Time-Series
Anomaly Detection
This paper surveys methodologies for finding anomalies in unsupervised DevOps metrics, comparing them through benchmarks across statistical, neural, and clustering categories. Methods are organized along a second axis — rate, error, and duration (RED) — which we found mattered more than the family axis when predicting which detector would win on a given metric. We draw on Oracle's internal Grafana telemetry (CPU and disk utilization, memory pressure, network traffic), Yahoo WebScope data with permission, and a handful of open-source CSV datasets including COVID retention rates and car-accident rates.

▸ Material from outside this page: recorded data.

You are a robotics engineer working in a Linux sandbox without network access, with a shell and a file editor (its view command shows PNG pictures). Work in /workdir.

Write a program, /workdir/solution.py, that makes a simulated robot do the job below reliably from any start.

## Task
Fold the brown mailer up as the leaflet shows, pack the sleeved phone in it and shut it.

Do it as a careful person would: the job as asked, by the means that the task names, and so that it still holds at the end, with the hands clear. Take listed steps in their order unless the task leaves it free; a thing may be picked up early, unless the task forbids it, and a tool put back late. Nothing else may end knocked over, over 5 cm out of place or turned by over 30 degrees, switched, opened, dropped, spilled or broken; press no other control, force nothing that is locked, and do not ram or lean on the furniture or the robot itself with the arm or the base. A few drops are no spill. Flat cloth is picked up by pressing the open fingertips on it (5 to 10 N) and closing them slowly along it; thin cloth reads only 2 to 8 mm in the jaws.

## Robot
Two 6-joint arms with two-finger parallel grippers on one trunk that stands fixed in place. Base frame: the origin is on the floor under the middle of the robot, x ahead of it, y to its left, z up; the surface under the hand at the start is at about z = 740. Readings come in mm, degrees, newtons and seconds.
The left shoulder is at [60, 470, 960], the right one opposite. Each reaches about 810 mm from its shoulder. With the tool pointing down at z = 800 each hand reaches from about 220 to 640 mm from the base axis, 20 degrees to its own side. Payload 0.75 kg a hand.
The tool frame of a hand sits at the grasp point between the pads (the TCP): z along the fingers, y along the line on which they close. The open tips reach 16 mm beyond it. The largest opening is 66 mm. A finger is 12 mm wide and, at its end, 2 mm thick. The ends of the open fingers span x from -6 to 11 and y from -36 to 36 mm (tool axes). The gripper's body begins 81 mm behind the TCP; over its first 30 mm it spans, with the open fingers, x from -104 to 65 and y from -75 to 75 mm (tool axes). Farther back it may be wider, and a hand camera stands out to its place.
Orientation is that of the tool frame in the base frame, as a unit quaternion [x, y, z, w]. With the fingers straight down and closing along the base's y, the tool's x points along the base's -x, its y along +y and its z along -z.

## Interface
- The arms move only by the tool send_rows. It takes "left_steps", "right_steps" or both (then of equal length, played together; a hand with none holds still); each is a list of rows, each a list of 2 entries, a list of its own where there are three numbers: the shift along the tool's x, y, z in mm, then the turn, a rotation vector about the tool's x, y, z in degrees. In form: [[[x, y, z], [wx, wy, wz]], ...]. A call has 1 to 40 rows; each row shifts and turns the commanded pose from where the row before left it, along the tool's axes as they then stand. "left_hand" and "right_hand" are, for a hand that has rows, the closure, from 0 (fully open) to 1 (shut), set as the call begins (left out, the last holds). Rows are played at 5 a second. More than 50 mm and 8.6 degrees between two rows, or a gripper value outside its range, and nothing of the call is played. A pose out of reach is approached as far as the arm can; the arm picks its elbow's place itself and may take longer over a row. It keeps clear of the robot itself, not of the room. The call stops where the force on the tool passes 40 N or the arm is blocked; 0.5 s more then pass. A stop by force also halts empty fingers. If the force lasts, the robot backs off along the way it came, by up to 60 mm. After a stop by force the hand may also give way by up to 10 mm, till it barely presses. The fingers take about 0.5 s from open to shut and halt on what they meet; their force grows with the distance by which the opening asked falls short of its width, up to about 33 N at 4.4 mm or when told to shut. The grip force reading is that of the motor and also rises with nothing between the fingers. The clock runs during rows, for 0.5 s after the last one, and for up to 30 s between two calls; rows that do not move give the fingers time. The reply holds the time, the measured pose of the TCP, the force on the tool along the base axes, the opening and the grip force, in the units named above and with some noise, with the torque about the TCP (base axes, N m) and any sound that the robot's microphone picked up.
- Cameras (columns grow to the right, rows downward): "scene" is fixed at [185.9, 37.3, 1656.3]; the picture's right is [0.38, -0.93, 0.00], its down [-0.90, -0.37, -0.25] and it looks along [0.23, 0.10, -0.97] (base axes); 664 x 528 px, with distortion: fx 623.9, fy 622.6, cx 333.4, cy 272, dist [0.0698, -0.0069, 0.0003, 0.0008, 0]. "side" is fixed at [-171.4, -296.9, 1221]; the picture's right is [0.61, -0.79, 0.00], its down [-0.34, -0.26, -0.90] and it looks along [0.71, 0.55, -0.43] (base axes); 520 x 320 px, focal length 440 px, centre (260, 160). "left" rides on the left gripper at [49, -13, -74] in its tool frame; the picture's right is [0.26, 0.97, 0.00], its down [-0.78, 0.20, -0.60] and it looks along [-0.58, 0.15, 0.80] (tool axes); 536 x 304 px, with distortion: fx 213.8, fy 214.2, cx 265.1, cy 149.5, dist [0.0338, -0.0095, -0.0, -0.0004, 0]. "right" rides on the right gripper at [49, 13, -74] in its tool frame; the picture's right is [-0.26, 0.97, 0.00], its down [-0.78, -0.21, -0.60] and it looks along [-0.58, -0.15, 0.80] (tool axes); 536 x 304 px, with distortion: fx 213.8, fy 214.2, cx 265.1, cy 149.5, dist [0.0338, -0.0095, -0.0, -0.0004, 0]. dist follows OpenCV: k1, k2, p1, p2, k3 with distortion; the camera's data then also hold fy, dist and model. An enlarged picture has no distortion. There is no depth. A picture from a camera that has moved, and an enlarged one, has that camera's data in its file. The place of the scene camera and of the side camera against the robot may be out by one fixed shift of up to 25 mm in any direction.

Most of the methodologies here are state-of-the-art — either widely deployed already or trending in the past year of literature. The paper treats data as vectors in some sections and as distributions in others. Let's jump in.
I.Introduction
When working with infrastructure at the scale of Oracle Cloud Infrastructure (OCI) you deal with millions of metrics representing many different things. Some of those metrics dictate the health of the system itself — that is the territory we care about here. The detection of anomalous events allows us to surface long-range outliers and to understand operational issues. The system alerts developers whenever events of similar nature to past anomalies occur, which results in swift troubleshooting.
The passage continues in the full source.